Due to the geographical position, Bangladesh experiences the highest amount of rainfall among the SAARC region. The economic development largely depends on agriculture. Accurate rainfall prediction plays a vital role in overall economic growth of this country. Conventional rain gauge networks provide relatively accurate point measurements of precipitation. However, the uneven distribution of gauges and their limited sampling area imposes a substantial problem when dealing with efficient spatial coverage as well as in representing areal means (Xie & Arkin, 1996) . Ground-based weather radars provide fairly continuous coverage in space and time, but the quantitative range of their measurements is generally limited to 150 km or less (Feidas, 2010) . Most importantly, both rain gauges and radars provide incomplete coverage over remote and undeveloped land areas and particularly over the sea, where such instruments are virtually not available. In contrast, rainfall observations derived by meteorological satellites became an attractive option due to their high spatial and temporal resolution. In addition, they offer complete spatial coverage and provide rainfall measurements over remote land and oceanic areas. The alternative source of such rainfall data is remotely-sensed satellite-based rainfall estimates (SREs), which have the advantage of providing large spatial and temporal rainfall data coverage. These SREs include among others, Famine Early Warning Systems Network Rain Fall Estimation (FEWS-Net RFE) (Herman et al., 1997) , Tropical Rainfall Measuring Mission (TRMM) sensor package (Kummerow et al., 1998) , Climate Prediction Center (CPC) Morphing Technique (CMORPH) (Joyce et al., 2004) , and Precipitation Estimates from Remotely Sensed Information Using Artificial Neural Networks (PERSIANN) (Sorooshian et al., 2000) .

There are a number of efforts to compare and validate different satellite rainfall products with other rainfall measurements on global and regional scales. Many of these studies focus on the validation and intercomparison of the Tropical Rainfall Measuring Mission (TRMM) standard products as well as of the TRMM Multi-satellite Precipitation Analysis (TMPA) products for various regions, e.g., Africa (Nicholson et al., 2003; Adeyewa & Nakamura, 2003) , south and southeast Asia (Kozu et al., 2002; Islam & Uyeda, 2005; Chokngamwong & Chiu, 2007) North and South America (Fisher & Huffman, 2001; Lettenmaier & Su, 2007; Villarini & Krajewski, 2007) , and for the globe (Shin et al., 2001; Chiu et al., 2004) . Some global and regional validations have also been carried out for other satellite rain products. An extensive inter-comparison of monthly gauge observations and various satellite estimates for global grid domains of 2.50 latitude/longitude for a 3-year period was carried out by Xie and Arkin (1995) . Yin et al. (2004) compared two monthly global precipitation products over land and ocean over a 23-year period (1979-2001). Four global products produced by various international data centers were validated over the Sahel for the period of 1986-2000 by Ali et al. (2005) . Dinku et al. (2007) used a relatively dense station network over the Ethiopian highlands to perform an extensive validation and intercomparison of ten satellite rainfall products at different spatial and temporal scales. Recently, a detailed comparison of operational rain products at the daily scale has been carried out for the continental US, Europe, and Australia by Ebert et al. (2007) .

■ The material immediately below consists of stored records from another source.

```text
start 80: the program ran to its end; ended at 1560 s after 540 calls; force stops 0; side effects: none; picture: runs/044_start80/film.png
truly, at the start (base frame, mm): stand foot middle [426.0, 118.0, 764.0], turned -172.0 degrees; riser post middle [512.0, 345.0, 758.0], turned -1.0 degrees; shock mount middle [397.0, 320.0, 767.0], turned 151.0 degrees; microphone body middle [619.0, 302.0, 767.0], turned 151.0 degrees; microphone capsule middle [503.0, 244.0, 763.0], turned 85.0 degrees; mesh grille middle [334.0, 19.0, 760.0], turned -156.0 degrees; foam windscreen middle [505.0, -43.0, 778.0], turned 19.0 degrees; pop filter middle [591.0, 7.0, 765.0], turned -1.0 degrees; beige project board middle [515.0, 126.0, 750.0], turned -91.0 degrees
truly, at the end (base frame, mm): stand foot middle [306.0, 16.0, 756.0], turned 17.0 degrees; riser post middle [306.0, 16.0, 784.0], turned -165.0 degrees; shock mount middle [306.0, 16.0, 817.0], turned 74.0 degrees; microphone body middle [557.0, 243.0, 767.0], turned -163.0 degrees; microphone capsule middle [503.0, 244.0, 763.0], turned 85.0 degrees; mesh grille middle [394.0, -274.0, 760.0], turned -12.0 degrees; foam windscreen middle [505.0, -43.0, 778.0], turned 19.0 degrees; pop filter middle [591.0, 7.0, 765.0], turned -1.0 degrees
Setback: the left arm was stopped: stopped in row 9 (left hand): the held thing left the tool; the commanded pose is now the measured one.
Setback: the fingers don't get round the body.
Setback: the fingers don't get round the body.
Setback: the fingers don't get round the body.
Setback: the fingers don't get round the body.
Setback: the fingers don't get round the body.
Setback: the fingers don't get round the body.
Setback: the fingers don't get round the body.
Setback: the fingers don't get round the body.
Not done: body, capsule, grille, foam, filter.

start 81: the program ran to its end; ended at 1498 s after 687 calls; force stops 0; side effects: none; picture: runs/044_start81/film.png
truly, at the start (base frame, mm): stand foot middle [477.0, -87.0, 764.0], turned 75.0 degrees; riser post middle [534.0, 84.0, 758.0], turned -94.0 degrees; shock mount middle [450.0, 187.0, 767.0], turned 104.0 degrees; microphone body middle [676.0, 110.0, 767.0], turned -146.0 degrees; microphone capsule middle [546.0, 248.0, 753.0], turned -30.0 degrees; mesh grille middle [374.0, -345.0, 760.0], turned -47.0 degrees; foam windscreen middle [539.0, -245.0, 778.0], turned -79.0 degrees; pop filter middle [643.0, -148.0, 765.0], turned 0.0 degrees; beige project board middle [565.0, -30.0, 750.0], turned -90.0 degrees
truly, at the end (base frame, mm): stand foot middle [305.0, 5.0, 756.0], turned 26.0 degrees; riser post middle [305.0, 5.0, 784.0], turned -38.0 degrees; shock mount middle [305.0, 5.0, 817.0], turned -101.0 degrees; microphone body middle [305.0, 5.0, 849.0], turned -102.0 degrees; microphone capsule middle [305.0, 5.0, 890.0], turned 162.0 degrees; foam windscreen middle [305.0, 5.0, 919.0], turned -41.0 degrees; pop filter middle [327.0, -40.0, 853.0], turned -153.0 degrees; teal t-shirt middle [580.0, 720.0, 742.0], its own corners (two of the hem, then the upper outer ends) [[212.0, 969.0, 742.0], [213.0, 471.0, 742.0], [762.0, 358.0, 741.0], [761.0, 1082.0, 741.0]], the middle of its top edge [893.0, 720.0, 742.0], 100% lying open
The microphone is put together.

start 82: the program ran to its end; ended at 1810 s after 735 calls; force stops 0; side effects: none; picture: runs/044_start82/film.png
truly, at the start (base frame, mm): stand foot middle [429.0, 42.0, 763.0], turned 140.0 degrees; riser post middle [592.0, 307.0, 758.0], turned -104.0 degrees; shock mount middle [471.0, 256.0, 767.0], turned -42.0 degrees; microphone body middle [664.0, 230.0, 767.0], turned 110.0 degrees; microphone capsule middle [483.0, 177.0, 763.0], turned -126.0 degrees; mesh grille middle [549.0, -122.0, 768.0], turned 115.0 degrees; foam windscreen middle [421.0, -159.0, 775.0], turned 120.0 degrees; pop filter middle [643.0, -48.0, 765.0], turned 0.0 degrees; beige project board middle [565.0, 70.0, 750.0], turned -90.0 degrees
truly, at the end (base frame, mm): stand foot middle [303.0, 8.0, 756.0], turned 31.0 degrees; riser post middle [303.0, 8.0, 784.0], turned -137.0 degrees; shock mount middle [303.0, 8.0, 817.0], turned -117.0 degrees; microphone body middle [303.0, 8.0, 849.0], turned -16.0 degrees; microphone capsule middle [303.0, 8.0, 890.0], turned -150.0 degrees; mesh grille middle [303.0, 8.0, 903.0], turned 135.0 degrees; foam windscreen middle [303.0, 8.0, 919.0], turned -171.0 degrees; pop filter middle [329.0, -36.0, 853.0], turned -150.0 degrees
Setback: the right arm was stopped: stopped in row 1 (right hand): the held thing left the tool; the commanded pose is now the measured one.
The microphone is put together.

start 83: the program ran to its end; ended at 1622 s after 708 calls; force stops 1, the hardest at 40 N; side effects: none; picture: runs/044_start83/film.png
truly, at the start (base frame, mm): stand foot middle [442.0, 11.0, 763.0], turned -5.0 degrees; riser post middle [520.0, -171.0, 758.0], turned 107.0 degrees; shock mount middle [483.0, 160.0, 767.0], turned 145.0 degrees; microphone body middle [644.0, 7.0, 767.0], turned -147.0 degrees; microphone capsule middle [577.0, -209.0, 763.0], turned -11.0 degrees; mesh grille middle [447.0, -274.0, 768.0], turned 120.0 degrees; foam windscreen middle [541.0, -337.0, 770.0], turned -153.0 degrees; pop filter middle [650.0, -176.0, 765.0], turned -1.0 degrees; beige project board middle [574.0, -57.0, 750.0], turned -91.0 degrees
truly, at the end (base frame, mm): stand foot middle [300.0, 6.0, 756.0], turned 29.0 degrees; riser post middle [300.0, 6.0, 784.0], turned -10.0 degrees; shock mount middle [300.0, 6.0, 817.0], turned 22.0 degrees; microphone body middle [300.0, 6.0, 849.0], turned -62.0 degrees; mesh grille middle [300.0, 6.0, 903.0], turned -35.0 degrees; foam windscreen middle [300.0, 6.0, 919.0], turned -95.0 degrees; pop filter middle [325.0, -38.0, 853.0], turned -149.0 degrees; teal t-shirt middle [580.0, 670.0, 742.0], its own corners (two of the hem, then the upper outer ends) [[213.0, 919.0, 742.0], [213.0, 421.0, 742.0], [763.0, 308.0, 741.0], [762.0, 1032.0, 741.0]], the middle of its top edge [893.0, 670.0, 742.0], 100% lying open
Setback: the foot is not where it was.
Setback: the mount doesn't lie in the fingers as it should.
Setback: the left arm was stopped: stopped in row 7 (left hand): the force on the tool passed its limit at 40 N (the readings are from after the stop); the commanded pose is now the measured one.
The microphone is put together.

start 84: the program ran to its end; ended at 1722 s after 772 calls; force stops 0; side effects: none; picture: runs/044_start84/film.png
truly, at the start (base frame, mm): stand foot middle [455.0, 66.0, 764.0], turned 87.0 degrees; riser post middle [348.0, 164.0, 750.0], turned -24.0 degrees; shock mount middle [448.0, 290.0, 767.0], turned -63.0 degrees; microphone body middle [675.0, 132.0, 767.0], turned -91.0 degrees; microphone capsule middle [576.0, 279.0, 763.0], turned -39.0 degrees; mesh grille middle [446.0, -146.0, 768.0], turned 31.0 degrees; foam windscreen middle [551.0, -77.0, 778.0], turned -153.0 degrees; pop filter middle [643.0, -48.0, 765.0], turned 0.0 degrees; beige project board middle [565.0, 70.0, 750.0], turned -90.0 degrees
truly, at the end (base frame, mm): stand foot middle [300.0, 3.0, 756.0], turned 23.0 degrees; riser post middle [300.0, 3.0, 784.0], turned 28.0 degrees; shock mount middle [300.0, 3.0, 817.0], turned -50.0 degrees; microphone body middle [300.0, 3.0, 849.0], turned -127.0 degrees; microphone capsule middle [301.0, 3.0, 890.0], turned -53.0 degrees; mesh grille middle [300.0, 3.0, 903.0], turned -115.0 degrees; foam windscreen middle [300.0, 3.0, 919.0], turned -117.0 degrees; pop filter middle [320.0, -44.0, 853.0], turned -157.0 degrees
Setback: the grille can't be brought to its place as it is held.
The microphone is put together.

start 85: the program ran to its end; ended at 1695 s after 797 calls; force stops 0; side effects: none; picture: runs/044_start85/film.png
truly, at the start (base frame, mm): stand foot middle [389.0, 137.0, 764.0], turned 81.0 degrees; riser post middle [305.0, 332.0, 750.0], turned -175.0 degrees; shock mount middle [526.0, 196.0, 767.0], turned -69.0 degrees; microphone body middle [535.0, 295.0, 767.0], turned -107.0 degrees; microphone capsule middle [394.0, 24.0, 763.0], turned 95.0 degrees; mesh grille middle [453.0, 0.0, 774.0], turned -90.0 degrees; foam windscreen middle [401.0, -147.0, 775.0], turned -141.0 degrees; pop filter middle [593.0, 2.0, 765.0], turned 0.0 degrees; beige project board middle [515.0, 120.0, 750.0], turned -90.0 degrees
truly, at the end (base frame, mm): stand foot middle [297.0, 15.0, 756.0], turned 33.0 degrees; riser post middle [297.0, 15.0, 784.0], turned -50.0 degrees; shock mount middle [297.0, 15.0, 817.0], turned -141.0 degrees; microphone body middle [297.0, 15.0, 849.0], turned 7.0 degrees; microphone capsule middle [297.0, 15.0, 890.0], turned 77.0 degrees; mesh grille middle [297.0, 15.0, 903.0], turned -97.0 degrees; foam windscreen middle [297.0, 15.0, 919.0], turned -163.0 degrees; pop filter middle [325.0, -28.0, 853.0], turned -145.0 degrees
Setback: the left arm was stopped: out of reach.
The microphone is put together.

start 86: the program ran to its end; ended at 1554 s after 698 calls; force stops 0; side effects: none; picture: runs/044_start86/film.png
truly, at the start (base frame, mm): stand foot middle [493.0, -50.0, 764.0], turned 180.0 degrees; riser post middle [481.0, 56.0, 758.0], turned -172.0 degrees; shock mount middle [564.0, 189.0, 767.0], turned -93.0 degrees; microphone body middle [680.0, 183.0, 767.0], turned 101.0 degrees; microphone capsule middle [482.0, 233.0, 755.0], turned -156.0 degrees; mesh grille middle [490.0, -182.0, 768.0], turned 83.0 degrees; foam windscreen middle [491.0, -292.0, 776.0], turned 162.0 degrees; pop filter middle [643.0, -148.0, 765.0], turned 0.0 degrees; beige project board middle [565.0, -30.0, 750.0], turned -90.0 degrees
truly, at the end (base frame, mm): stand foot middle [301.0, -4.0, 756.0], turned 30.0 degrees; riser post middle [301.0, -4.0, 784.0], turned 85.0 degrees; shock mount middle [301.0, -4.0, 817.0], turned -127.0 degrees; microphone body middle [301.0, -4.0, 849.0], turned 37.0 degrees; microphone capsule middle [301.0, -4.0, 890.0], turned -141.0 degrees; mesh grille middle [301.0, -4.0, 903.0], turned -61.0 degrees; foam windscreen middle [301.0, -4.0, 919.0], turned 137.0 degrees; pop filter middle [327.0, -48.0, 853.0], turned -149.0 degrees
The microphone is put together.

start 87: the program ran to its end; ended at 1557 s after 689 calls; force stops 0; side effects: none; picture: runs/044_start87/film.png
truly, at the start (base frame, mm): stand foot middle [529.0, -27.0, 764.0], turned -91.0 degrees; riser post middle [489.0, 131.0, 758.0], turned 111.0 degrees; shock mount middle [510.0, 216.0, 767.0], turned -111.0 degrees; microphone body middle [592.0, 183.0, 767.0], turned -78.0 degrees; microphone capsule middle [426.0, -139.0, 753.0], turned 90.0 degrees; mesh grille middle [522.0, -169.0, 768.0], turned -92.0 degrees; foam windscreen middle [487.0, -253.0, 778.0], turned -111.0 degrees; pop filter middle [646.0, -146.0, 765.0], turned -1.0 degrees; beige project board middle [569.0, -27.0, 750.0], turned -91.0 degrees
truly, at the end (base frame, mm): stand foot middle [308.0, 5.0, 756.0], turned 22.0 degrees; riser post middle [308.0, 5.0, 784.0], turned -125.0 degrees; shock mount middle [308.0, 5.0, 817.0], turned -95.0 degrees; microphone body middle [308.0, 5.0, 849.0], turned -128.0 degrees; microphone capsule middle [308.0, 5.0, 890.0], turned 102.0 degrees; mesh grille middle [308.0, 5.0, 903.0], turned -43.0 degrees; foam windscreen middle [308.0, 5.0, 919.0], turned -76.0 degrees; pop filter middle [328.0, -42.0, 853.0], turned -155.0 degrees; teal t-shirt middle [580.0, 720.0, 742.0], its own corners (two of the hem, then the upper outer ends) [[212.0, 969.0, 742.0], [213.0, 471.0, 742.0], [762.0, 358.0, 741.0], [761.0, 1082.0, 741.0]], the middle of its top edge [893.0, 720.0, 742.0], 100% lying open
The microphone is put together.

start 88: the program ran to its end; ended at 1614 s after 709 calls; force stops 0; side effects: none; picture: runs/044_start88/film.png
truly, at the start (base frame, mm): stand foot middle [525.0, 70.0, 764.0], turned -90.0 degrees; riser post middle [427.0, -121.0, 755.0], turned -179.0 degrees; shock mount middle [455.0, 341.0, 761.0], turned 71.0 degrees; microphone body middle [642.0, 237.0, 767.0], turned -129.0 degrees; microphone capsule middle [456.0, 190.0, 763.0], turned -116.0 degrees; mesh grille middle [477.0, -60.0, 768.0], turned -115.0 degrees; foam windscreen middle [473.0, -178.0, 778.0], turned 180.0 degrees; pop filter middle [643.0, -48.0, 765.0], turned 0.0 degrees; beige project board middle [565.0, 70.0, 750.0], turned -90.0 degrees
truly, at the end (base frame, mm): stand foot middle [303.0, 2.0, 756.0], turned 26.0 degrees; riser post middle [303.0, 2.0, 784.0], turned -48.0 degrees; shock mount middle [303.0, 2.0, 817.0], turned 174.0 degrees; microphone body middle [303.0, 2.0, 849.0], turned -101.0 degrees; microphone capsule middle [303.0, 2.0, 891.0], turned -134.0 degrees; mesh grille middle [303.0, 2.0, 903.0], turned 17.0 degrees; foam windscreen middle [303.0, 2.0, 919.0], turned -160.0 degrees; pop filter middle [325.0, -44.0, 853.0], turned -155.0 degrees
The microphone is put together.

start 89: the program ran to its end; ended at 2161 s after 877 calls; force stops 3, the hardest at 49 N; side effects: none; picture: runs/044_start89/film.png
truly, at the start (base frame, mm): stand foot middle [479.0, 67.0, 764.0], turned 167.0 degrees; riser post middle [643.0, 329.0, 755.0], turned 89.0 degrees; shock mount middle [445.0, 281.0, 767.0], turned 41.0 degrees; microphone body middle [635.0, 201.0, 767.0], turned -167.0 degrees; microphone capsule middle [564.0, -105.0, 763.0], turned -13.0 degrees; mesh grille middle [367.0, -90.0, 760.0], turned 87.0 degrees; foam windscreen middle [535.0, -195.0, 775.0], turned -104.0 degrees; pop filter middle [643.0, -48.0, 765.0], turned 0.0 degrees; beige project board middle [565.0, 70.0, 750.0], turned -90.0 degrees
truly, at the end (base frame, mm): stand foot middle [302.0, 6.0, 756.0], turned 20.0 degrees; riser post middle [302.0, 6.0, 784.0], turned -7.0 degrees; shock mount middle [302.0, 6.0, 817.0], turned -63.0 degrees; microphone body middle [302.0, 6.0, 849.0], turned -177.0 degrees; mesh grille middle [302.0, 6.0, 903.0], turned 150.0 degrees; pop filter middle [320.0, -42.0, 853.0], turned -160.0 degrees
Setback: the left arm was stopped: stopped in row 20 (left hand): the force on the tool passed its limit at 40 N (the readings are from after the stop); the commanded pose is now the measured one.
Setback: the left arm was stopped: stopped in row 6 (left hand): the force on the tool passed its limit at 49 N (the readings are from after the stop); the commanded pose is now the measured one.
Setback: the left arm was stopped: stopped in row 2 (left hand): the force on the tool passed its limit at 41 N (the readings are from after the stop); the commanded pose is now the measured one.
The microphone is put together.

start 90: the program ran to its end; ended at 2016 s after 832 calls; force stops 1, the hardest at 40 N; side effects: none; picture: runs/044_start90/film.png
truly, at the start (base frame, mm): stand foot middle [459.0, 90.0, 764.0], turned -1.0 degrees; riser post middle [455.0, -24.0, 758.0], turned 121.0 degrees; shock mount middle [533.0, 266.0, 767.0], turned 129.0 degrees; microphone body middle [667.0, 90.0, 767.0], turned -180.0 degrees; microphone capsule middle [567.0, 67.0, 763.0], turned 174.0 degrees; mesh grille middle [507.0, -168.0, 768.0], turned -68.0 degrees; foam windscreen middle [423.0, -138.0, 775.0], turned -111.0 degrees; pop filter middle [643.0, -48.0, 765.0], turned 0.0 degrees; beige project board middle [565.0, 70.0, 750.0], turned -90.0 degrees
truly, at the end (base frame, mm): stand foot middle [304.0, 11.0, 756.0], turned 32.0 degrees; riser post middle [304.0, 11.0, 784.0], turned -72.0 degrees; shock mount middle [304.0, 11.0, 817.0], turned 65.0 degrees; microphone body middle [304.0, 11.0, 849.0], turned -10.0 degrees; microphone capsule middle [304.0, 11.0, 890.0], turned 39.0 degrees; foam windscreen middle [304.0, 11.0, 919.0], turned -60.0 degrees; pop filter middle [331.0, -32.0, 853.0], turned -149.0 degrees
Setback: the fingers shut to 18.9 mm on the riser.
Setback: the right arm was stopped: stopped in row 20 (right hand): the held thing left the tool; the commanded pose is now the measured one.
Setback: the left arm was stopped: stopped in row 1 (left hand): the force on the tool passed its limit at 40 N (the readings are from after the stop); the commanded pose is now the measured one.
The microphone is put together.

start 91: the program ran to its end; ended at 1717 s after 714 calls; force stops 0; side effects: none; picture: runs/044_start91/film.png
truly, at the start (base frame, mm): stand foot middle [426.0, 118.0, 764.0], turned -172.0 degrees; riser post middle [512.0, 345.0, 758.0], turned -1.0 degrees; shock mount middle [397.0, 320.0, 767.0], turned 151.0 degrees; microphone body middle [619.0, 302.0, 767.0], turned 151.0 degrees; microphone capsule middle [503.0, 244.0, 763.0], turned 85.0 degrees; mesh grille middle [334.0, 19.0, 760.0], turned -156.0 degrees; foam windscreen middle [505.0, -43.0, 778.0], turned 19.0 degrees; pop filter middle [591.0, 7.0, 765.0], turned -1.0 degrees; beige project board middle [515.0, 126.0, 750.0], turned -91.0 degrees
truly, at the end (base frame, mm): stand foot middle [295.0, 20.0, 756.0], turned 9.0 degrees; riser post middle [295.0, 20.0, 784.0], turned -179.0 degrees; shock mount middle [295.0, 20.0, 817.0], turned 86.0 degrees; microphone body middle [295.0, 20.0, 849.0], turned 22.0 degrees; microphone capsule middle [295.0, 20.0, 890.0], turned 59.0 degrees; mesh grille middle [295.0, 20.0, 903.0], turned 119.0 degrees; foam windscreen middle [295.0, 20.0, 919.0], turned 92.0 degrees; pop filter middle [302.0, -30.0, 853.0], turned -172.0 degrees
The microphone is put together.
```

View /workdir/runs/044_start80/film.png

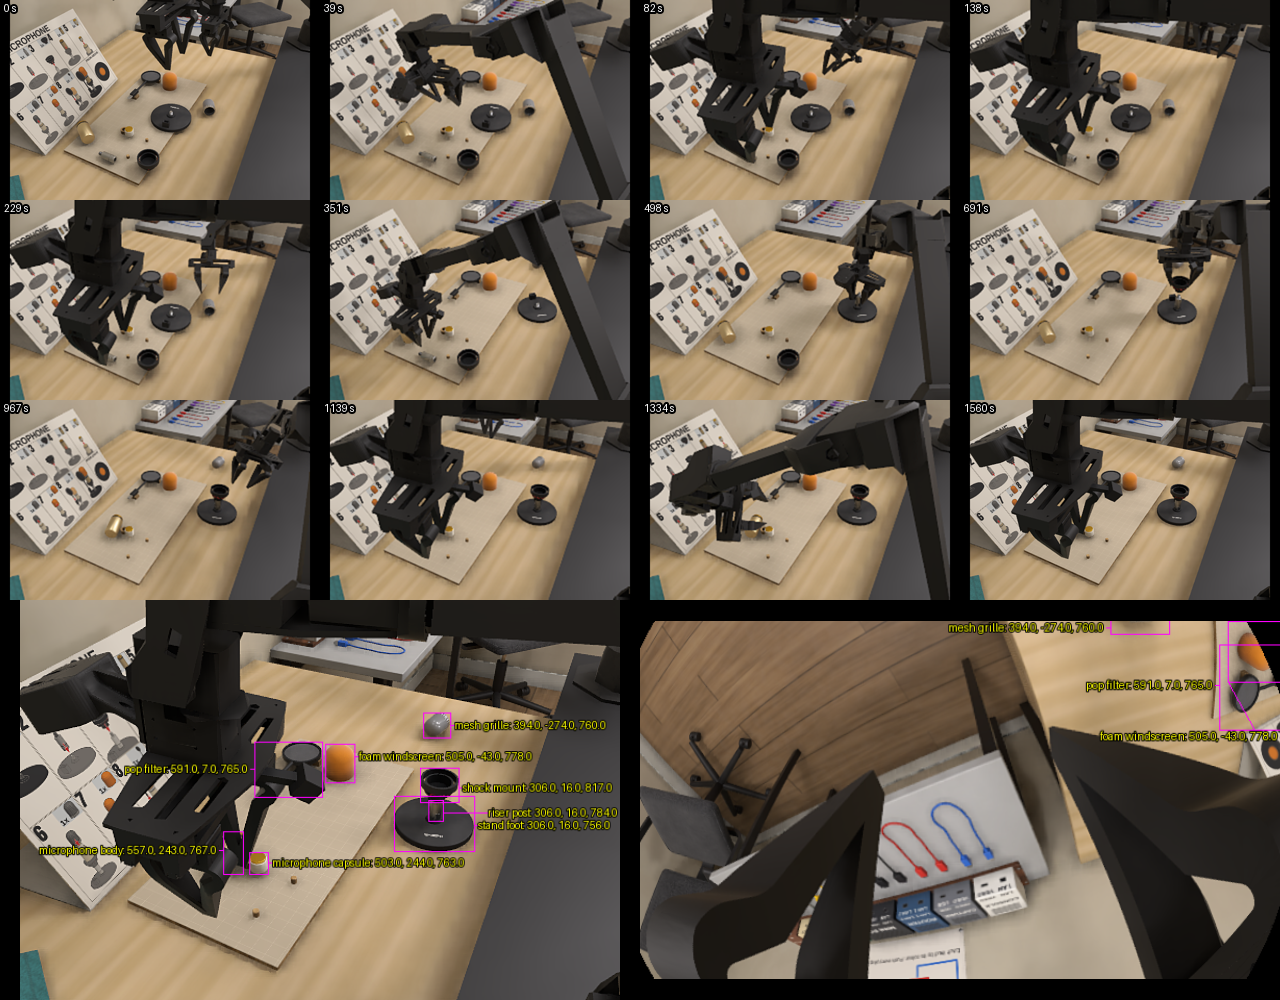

Among several available precipitation products, it is still unclear which one is more accurate over different regions. For example, Nesbitt et al. (2008) found that the CMORPH and PERSIANN estimate higher rainfall rates relative to TRMM in the Sierra Madre Occidental (i.e. the western Mexico mountain range running approximately north-south) whereas Dinku et al. (2008) found that the TRMM and CMORPH performance is better in Ethiopia and Zimbabwe. In contrast, de Goncalves et al. (2006) found PERSIANN performance is better than TRMM in South America. For this satellite derived precipitation products need to be validated and deeply analyzed to improve the accuracy and timely prediction of rainfall as they can differ due to geographical location, topography, and climate (Meng et al., 2014; Xue et al., 2013) . Therefore, inter-comparison is very crucial for the selection of better and more accurate rainfall estimation among various alternatives. The aim of this study is to compare the two satellite derived rainfall products CMORPH and IMERG with the observed data to evaluate the better one for further use in different rainfall estimation processes.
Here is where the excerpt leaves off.